I didn’t feel much for Sleater-Kinney until I read the autobiography of their co-founder Carrie Brownstein and realised how neurotic they were. Why does that always make people so much more likeable? They had group therapy as a band, with two female therapists (“We became a ten-legged lover working through our issues”). When they temporarily broke up, Brownstein was so sad she did 100 hours voluntary service in a dog sanctuary.
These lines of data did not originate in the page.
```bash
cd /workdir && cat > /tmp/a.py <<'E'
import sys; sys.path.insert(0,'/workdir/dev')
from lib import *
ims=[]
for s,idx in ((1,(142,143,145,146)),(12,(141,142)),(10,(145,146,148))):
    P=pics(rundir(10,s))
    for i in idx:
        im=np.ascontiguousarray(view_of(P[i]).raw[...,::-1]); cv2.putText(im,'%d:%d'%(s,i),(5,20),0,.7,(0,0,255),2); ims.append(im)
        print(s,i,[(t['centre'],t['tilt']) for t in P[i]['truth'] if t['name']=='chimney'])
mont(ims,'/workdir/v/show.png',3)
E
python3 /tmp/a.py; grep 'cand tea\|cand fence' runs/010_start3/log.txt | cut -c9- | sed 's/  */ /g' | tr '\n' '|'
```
The famous liberal arts school she attended in the Pacific North West – Evergreen State College, the seat of Riot Grrrl – sounds like an awful place to come into adulthood: “the town equivalent of a wink”. Brownstein’s latter-day job as co-writer and star of the TV sitcom Portlandia satirised a life lived at one hipster-remove, but like Liz Phair, another woman in the once-male landscape of Nineties rock, she admits that her motivation to be a musician came entirely from her “desperation” to be on the inside of the circle. 

[See also: Who is St Vincent?]

Sleater-Kinney are a classic rock band, really – one of their turning points was supporting Pearl Jam in huge stadiums in 2003. The more mainstream they’re allowed to be, the more fun they are to experience – their poppy millennium album All Hands On The Bad One is all jingly-jangly, kinetic, tribal Sixties surfer-girl joy. Ultimately the group therapy didn’t work and their dynamo drummer Janet Weiss left two years ago, saying she “no longer felt a creative equal”. You suspect that if one of you departs, the others make an effort to show they’re OK without you – accounting, perhaps, for the mega-presence of heavy drums on their new album Path of Wellness (“High In The Grass” features what can only be described as a drum circus) and the liberal use of the cowbell.  

St Vincent produced their last album, but Brownstein and co-founder Corin Tucker did this one on their own. There is poppy, Siouxsie-ish neurosis on the title track, with its refrain of “you can never love me enough” – a sense of twosome intensity that fits a band now down to its original pairing and writing in a year of global claustrophobia. The single “Worry With You” – with its snake-like riff and a rappy verse that sounds oddly like the Red Hot Chilli Peppers – is accompanied by a touching video of two girls living and loving together in a too-small house. It’s been a year of violent protests in Portland where the band are based, and these stories are there in “Bring Mercy” (“How did we lose our city, rifles running through our streets?”) and in the spiky “Down The Line” (“It’s not the summer we were promised, it’s the summer we deserved”). But Sleater-Kinney bring a battering ram of companionship against it all, and that’s where the music really touches you: “If it’s coming for us, darling, take my hand and dance me own the line”. “Complex Female Characters” has had a bit of attention in the press, aimed at men who claim to admire powerful women as long as they don’t have to deal with them in real relationships. But as a satire it feels a bit dated – like it should have come out a few years ago, around the time the film world identified the Manic Pixie Dream Girl.  

Essentially, Path of Wellness is an album dripping in tunes and musical warmth and wearing its messages lightly. Brownstein, once voted one of the most underrated guitarists of all time, plays some delicious harmonics at the end of “Shadow Town”, while the psychedelic “Tomorrow’s Grave” features a mysterious six-armed drummer. It is a record full of the heavy-but-bright sound Sleater-Kinney do best. If you don’t have time to listen to it, flick to “Favourite Neighbour”, whose chanty chorus just sound fantastically fun to sing. Brownstein and Tucker’s double-tracked vocals, so energising somehow, are the musical motif of a united front.